Net gearing was 1.0x in FY16 due to non-cash impairments which reduced equity, but the group has been enjoying good relations with its banks. As at 31 Dec 2016, it had undrawn bank lines of about US$282.9m. Besides keeping a strong balance sheet to stay afloat during these uncertain times, it is also important to do so as oil majors are likely to disqualify bidders with weak financials.
Looking ahead, POSH has 14 vessels under construction or on order with expected delivery progressively by 2017, of which 10 are for the Middle East with firm five years plus two years extension contract.
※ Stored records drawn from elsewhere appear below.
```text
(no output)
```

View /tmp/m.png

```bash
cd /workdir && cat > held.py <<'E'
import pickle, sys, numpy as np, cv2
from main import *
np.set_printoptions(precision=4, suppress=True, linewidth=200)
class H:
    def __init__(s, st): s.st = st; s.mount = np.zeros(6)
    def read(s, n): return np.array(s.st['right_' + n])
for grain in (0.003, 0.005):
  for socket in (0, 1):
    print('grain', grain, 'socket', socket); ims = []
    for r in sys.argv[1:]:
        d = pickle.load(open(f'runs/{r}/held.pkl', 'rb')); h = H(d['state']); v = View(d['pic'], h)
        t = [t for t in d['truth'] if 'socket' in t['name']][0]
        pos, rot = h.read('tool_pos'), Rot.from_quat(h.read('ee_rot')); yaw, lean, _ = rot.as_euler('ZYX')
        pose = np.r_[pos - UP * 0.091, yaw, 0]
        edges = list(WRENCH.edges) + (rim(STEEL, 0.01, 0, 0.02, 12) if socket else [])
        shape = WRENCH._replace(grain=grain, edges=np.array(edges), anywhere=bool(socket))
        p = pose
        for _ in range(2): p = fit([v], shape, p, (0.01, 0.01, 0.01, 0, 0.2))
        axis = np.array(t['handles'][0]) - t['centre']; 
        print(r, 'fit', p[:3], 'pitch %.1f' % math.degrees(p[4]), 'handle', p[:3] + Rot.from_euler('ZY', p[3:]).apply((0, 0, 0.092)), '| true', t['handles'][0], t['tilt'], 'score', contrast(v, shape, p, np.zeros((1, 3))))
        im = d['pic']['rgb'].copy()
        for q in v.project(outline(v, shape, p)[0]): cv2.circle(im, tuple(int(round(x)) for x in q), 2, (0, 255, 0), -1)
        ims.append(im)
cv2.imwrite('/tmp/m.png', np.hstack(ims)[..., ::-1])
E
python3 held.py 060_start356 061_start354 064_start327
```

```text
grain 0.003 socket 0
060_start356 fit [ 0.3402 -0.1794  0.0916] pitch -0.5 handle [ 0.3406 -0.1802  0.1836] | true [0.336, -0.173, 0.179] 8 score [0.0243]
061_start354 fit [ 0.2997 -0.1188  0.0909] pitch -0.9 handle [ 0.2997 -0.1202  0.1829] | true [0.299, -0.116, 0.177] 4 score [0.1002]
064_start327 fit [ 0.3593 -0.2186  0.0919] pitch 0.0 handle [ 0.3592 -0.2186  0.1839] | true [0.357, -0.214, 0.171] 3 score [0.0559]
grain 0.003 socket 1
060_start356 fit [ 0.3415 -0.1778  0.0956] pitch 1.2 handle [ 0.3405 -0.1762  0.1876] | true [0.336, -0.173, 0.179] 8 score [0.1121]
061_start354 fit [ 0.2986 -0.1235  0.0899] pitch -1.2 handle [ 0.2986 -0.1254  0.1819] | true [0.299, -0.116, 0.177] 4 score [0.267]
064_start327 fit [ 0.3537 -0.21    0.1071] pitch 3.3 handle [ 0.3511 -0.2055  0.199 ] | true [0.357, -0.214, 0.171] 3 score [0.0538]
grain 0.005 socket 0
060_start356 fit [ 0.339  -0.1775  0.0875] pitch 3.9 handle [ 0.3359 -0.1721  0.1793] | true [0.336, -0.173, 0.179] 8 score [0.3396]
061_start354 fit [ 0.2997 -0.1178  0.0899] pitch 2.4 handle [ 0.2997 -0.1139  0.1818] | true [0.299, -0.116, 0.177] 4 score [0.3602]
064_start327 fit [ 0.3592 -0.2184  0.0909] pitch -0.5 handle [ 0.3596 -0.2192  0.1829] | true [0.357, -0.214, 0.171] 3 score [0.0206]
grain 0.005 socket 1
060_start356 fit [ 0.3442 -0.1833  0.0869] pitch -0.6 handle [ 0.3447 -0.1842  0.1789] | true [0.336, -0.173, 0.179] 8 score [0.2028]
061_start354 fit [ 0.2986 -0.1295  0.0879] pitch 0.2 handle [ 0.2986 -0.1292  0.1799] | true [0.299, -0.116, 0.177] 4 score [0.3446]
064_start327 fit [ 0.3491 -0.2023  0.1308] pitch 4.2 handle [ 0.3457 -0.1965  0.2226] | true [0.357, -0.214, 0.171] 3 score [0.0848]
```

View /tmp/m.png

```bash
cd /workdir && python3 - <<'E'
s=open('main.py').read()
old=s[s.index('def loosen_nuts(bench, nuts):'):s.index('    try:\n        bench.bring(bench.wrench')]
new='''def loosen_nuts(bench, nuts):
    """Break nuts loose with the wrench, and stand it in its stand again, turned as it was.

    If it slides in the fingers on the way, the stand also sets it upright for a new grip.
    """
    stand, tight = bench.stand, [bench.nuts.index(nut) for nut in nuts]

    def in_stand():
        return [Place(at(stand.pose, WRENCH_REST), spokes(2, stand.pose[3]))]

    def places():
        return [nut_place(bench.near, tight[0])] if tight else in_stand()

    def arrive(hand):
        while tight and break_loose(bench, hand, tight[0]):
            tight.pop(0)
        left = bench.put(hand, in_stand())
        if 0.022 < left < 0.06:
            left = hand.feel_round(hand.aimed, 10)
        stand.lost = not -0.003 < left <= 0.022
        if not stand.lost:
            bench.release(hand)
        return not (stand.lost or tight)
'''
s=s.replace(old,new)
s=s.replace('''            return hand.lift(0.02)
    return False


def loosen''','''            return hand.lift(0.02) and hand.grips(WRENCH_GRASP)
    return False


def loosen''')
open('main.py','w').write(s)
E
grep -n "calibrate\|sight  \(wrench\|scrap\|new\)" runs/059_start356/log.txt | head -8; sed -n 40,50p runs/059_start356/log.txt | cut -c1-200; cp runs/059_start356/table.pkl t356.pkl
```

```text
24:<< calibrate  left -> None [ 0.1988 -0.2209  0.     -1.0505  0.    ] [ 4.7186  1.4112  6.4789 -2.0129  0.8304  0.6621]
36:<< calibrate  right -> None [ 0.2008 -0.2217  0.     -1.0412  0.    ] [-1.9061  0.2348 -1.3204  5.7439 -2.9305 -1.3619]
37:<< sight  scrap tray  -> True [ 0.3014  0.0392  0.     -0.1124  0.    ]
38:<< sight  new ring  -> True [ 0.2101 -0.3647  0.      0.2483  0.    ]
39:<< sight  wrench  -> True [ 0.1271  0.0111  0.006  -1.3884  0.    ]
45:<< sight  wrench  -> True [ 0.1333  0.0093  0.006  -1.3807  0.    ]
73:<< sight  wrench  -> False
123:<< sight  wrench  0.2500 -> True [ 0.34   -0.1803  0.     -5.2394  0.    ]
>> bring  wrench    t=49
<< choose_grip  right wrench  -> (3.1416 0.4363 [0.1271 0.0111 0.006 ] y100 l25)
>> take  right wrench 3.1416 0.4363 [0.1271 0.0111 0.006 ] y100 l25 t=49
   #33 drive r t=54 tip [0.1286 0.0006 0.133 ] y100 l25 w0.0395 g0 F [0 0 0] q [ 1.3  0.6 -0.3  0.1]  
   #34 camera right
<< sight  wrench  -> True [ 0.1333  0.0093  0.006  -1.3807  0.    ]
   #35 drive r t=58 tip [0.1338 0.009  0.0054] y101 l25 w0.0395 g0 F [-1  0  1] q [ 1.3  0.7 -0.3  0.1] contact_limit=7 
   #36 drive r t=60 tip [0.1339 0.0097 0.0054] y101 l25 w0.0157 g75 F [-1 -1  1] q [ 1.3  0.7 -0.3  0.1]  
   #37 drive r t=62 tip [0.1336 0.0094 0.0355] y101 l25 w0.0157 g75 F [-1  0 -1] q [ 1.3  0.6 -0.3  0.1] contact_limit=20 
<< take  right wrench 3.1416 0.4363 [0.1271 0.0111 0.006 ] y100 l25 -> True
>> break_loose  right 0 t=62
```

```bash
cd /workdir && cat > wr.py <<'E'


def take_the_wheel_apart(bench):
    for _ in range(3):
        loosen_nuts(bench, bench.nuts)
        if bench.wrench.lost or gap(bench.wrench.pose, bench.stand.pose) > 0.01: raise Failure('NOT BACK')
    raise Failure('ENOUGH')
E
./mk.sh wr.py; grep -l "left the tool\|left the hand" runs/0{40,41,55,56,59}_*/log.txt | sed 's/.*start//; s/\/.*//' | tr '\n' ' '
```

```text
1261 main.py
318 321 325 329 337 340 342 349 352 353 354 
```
For these 14 vessels, US$113.1m have been paid as at 31 Dec 2016, leaving about US$85.6m outstanding.
The group has been able to secure contracts for its vessels from the Middle East, which is a positive given that the region is still seeing good activity. However, this also means that the area is seeing a growing supply of OSVs with the arrival of new tonnage from other regions; it is important that the supply growth does not outstrip the demand for OSVs.
We roll forward our valuations to blended FY17/18F NTA while keeping our multiple unchanged at 0.7x, such that our fair value estimate rises slightly from S$0.33 to S$0.335. Since our last report on 22 Feb 2017 in which we downgraded the stock of POSH to Sell, the stock price has declined about 7% and is now closer to our fair value estimate. As such, we upgrade our rating to HOLD.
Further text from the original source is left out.